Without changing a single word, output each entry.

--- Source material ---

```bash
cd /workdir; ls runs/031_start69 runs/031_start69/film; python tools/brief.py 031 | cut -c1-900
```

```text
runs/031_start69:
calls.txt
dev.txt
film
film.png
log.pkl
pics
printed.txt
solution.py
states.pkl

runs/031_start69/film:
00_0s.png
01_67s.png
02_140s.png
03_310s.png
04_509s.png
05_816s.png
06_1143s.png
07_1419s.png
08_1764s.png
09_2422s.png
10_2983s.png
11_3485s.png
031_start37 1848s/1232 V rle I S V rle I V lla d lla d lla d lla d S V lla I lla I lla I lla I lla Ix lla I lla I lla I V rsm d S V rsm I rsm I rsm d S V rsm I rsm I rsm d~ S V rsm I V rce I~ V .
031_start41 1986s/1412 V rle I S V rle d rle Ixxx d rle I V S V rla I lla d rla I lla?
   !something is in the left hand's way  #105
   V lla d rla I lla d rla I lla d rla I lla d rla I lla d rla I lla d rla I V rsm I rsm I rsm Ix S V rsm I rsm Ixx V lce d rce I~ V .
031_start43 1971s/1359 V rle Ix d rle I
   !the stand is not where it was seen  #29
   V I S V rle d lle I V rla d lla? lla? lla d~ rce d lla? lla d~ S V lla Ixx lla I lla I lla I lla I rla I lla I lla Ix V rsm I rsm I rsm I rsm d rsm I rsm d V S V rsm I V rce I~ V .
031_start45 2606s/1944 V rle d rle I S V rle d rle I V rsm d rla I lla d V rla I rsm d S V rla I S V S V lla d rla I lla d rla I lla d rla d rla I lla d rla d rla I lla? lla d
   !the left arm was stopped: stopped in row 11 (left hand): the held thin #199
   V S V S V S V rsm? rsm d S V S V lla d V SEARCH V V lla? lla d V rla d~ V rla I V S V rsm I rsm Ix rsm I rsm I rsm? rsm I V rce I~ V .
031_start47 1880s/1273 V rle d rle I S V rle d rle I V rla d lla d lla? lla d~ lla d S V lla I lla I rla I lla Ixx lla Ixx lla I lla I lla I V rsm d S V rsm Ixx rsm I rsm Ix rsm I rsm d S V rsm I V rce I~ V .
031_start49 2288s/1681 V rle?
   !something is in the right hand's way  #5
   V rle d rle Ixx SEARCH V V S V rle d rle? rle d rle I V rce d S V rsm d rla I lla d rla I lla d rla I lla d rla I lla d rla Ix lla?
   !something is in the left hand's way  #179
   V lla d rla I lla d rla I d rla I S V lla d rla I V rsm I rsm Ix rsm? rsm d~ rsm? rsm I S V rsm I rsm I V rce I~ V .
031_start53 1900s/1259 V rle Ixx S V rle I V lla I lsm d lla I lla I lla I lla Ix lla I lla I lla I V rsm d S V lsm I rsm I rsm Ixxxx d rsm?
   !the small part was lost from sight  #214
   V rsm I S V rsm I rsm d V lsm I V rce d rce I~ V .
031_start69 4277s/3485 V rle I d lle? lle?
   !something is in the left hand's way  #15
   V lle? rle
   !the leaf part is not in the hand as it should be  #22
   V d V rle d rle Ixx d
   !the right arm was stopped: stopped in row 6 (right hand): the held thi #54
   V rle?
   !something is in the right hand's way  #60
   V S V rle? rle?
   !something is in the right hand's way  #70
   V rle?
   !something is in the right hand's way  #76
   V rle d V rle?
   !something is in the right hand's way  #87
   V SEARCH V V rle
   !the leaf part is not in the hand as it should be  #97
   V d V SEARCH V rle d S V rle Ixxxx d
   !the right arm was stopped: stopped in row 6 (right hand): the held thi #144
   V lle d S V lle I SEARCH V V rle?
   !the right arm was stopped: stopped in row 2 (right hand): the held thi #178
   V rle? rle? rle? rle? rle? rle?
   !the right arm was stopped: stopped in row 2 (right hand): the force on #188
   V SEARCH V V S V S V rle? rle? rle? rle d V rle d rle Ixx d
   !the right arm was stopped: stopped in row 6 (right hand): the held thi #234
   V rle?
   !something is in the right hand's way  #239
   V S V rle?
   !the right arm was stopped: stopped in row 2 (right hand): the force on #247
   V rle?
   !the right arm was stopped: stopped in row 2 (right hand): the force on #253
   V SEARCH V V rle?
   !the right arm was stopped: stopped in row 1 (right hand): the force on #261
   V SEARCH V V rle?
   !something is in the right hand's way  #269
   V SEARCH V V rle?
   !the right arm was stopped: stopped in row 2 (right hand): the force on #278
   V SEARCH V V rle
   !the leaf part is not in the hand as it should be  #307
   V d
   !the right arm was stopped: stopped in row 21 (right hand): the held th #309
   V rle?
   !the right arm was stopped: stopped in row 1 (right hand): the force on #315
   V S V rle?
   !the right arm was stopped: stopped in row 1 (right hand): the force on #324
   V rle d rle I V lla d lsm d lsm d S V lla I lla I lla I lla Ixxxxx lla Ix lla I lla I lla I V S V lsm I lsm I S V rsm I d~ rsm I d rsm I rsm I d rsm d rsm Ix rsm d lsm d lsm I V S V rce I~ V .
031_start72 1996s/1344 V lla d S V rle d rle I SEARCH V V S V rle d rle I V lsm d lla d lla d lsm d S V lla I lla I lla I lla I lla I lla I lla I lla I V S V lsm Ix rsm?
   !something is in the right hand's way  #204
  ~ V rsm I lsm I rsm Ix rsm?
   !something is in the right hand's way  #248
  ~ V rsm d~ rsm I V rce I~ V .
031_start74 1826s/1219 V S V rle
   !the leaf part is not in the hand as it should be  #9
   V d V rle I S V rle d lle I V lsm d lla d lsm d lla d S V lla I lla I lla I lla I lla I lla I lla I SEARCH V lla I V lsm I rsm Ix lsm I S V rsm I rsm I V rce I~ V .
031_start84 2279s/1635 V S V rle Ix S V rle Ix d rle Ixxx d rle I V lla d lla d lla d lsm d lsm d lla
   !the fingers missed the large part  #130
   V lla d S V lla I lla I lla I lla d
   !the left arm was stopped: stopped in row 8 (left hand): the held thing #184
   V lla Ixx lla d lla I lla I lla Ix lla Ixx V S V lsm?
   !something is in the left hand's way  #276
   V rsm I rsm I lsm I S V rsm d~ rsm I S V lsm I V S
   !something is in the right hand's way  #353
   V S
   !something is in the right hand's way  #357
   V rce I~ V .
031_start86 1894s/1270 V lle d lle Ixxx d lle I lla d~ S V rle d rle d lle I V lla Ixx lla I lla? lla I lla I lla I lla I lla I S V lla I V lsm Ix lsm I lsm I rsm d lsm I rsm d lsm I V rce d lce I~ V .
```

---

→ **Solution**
```bash
cd /workdir; ls runs/031_start69 runs/031_start69/film; python tools/brief.py 031 | cut -c1-900
```

```text
runs/031_start69:
calls.txt
dev.txt
film
film.png
log.pkl
pics
printed.txt
solution.py
states.pkl

runs/031_start69/film:
00_0s.png
01_67s.png
02_140s.png
03_310s.png
04_509s.png
05_816s.png
06_1143s.png
07_1419s.png
08_1764s.png
09_2422s.png
10_2983s.png
11_3485s.png
031_start37 1848s/1232 V rle I S V rle I V lla d lla d lla d lla d S V lla I lla I lla I lla I lla Ix lla I lla I lla I V rsm d S V rsm I rsm I rsm d S V rsm I rsm I rsm d~ S V rsm I V rce I~ V .
031_start41 1986s/1412 V rle I S V rle d rle Ixxx d rle I V S V rla I lla d rla I lla?
   !something is in the left hand's way  #105
   V lla d rla I lla d rla I lla d rla I lla d rla I lla d rla I lla d rla I V rsm I rsm I rsm Ix S V rsm I rsm Ixx V lce d rce I~ V .
031_start43 1971s/1359 V rle Ix d rle I
   !the stand is not where it was seen  #29
   V I S V rle d lle I V rla d lla? lla? lla d~ rce d lla? lla d~ S V lla Ixx lla I lla I lla I lla I rla I lla I lla Ix V rsm I rsm I rsm I rsm d rsm I rsm d V S V rsm I V rce I~ V .
031_start45 2606s/1944 V rle d rle I S V rle d rle I V rsm d rla I lla d V rla I rsm d S V rla I S V S V lla d rla I lla d rla I lla d rla d rla I lla d rla d rla I lla? lla d
   !the left arm was stopped: stopped in row 11 (left hand): the held thin #199
   V S V S V S V rsm? rsm d S V S V lla d V SEARCH V V lla? lla d V rla d~ V rla I V S V rsm I rsm Ix rsm I rsm I rsm? rsm I V rce I~ V .
031_start47 1880s/1273 V rle d rle I S V rle d rle I V rla d lla d lla? lla d~ lla d S V lla I lla I rla I lla Ixx lla Ixx lla I lla I lla I V rsm d S V rsm Ixx rsm I rsm Ix rsm I rsm d S V rsm I V rce I~ V .
031_start49 2288s/1681 V rle?
   !something is in the right hand's way  #5
   V rle d rle Ixx SEARCH V V S V rle d rle? rle d rle I V rce d S V rsm d rla I lla d rla I lla d rla I lla d rla I lla d rla Ix lla?
   !something is in the left hand's way  #179
   V lla d rla I lla d rla I d rla I S V lla d rla I V rsm I rsm Ix rsm? rsm d~ rsm? rsm I S V rsm I rsm I V rce I~ V .
031_start53 1900s/1259 V rle Ixx S V rle I V lla I lsm d lla I lla I lla I lla Ix lla I lla I lla I V rsm d S V lsm I rsm I rsm Ixxxx d rsm?
   !the small part was lost from sight  #214
   V rsm I S V rsm I rsm d V lsm I V rce d rce I~ V .
031_start69 4277s/3485 V rle I d lle? lle?
   !something is in the left hand's way  #15
   V lle? rle
   !the leaf part is not in the hand as it should be  #22
   V d V rle d rle Ixx d
   !the right arm was stopped: stopped in row 6 (right hand): the held thi #54
   V rle?
   !something is in the right hand's way  #60
   V S V rle? rle?
   !something is in the right hand's way  #70
   V rle?
   !something is in the right hand's way  #76
   V rle d V rle?
   !something is in the right hand's way  #87
   V SEARCH V V rle
   !the leaf part is not in the hand as it should be  #97
   V d V SEARCH V rle d S V rle Ixxxx d
   !the right arm was stopped: stopped in row 6 (right hand): the held thi #144
   V lle d S V lle I SEARCH V V rle?
   !the right arm was stopped: stopped in row 2 (right hand): the held thi #178
   V rle? rle? rle? rle? rle? rle?
   !the right arm was stopped: stopped in row 2 (right hand): the force on #188
   V SEARCH V V S V S V rle? rle? rle? rle d V rle d rle Ixx d
   !the right arm was stopped: stopped in row 6 (right hand): the held thi #234
   V rle?
   !something is in the right hand's way  #239
   V S V rle?
   !the right arm was stopped: stopped in row 2 (right hand): the force on #247
   V rle?
   !the right arm was stopped: stopped in row 2 (right hand): the force on #253
   V SEARCH V V rle?
   !the right arm was stopped: stopped in row 1 (right hand): the force on #261
   V SEARCH V V rle?
   !something is in the right hand's way  #269
   V SEARCH V V rle?
   !the right arm was stopped: stopped in row 2 (right hand): the force on #278
   V SEARCH V V rle
   !the leaf part is not in the hand as it should be  #307
   V d
   !the right arm was stopped: stopped in row 21 (right hand): the held th #309
   V rle?
   !the right arm was stopped: stopped in row 1 (right hand): the force on #315
   V S V rle?
   !the right arm was stopped: stopped in row 1 (right hand): the force on #324
   V rle d rle I V lla d lsm d lsm d S V lla I lla I lla I lla Ixxxxx lla Ix lla I lla I lla I V S V lsm I lsm I S V rsm I d~ rsm I d rsm I rsm I d rsm d rsm Ix rsm d lsm d lsm I V S V rce I~ V .
031_start72 1996s/1344 V lla d S V rle d rle I SEARCH V V S V rle d rle I V lsm d lla d lla d lsm d S V lla I lla I lla I lla I lla I lla I lla I lla I V S V lsm Ix rsm?
   !something is in the right hand's way  #204
  ~ V rsm I lsm I rsm Ix rsm?
   !something is in the right hand's way  #248
  ~ V rsm d~ rsm I V rce I~ V .
031_start74 1826s/1219 V S V rle
   !the leaf part is not in the hand as it should be  #9
   V d V rle I S V rle d lle I V lsm d lla d lsm d lla d S V lla I lla I lla I lla I lla I lla I lla I SEARCH V lla I V lsm I rsm Ix lsm I S V rsm I rsm I V rce I~ V .
031_start84 2279s/1635 V S V rle Ix S V rle Ix d rle Ixxx d rle I V lla d lla d lla d lsm d lsm d lla
   !the fingers missed the large part  #130
   V lla d S V lla I lla I lla I lla d
   !the left arm was stopped: stopped in row 8 (left hand): the held thing #184
   V lla Ixx lla d lla I lla I lla Ix lla Ixx V S V lsm?
   !something is in the left hand's way  #276
   V rsm I rsm I lsm I S V rsm d~ rsm I S V lsm I V S
   !something is in the right hand's way  #353
   V S
   !something is in the right hand's way  #357
   V rce I~ V .
031_start86 1894s/1270 V lle d lle Ixxx d lle I lla d~ S V rle d rle d lle I V lla Ixx lla I lla? lla I lla I lla I lla I lla I S V lla I V lsm Ix lsm I lsm I rsm d lsm I rsm d lsm I V rce d lce I~ V .
```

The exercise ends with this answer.